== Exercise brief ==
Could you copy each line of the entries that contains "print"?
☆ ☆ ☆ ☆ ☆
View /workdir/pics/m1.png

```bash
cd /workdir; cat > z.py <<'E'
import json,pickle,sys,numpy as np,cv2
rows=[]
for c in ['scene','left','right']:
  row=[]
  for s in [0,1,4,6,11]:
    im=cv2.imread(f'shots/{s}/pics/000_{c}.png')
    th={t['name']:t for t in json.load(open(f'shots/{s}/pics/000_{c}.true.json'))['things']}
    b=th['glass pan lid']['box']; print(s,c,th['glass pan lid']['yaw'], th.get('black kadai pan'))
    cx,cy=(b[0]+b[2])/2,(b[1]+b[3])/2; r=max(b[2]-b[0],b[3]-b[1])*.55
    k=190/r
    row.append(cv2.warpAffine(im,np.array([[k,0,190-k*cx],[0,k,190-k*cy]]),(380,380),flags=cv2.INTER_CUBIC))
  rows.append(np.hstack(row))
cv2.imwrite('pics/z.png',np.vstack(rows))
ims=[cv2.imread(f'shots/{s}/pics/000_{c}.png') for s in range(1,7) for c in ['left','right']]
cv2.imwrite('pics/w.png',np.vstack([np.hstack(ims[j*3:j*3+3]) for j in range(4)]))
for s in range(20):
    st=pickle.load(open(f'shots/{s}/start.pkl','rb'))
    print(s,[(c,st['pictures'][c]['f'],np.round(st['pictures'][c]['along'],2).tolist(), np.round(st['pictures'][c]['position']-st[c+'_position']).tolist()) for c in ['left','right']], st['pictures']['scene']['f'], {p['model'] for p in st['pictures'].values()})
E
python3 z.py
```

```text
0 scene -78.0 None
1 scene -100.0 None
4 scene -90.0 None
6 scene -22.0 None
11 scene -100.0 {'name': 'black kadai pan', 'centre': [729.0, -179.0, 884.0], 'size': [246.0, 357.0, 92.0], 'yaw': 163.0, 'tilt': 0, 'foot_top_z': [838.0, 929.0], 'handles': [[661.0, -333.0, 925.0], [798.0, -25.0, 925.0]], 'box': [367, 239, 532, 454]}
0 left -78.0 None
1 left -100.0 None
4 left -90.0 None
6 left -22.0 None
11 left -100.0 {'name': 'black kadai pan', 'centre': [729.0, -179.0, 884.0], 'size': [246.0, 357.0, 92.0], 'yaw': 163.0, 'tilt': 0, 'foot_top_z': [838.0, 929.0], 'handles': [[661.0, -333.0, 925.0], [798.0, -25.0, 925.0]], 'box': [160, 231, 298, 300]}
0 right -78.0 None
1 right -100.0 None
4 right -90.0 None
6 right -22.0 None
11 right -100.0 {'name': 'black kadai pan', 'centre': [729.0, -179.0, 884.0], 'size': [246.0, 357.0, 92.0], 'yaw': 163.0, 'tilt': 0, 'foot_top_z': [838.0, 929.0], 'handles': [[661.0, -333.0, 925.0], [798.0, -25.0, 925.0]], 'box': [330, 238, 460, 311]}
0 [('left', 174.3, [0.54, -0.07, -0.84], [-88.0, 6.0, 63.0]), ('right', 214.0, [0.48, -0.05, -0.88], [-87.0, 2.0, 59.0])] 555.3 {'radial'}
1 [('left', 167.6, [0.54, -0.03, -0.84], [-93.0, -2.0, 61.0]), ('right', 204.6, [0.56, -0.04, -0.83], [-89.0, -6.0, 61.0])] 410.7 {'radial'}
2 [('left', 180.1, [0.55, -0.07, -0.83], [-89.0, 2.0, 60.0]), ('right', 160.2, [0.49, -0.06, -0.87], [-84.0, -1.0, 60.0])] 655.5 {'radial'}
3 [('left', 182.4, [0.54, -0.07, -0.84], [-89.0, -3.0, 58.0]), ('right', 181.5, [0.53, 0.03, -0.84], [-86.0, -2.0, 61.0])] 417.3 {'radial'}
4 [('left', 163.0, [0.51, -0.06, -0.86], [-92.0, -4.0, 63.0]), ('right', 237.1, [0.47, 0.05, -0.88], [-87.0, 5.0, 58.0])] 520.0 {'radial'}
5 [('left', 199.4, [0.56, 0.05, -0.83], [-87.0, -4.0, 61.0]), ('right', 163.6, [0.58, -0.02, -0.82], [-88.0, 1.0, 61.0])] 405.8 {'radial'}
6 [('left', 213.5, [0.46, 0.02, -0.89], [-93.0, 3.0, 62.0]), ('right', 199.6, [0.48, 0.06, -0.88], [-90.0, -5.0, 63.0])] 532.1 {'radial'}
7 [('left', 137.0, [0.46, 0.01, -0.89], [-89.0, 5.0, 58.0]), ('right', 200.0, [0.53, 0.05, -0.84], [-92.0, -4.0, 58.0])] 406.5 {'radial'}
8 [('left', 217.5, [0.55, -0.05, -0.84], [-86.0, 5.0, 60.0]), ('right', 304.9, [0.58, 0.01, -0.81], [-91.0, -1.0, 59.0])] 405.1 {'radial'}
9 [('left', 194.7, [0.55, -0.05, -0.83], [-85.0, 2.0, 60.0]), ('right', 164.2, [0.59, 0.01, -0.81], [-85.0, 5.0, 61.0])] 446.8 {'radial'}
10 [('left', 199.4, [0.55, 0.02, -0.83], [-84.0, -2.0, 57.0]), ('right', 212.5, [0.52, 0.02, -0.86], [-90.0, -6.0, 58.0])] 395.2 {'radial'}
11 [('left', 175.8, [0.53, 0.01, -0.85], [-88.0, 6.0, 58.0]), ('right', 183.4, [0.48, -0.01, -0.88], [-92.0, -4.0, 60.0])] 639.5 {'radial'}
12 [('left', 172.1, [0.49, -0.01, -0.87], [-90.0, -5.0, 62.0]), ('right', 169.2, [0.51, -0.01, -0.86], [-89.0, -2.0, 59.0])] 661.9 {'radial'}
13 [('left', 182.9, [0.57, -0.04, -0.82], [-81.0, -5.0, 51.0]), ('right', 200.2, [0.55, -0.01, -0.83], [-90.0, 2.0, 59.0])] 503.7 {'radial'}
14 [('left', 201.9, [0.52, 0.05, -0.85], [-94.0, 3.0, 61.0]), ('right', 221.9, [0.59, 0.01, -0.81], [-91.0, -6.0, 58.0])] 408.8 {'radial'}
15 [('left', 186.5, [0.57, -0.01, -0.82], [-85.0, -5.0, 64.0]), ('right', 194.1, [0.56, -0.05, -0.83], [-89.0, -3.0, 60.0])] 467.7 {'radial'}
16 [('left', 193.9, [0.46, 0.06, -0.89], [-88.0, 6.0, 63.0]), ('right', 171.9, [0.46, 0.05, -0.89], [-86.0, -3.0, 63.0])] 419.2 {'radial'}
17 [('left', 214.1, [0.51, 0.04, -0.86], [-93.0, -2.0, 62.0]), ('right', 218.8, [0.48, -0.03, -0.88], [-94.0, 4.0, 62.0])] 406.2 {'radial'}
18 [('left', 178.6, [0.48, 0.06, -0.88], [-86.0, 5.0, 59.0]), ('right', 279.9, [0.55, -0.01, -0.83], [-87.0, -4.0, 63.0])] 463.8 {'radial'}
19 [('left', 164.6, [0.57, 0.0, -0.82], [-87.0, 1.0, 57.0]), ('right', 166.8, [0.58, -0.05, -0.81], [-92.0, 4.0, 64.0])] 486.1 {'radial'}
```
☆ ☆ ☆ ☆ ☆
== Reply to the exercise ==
    b=th['glass pan lid']['box']; print(s,c,th['glass pan lid']['yaw'], th.get('black kadai pan'))
    print(s,[(c,st['pictures'][c]['f'],np.round(st['pictures'][c]['along'],2).tolist(), np.round(st['pictures'][c]['position']-st[c+'_position']).tolist()) for c in ['left','right']], st['pictures']['scene']['f'], {p['model'] for p in st['pictures'].values()})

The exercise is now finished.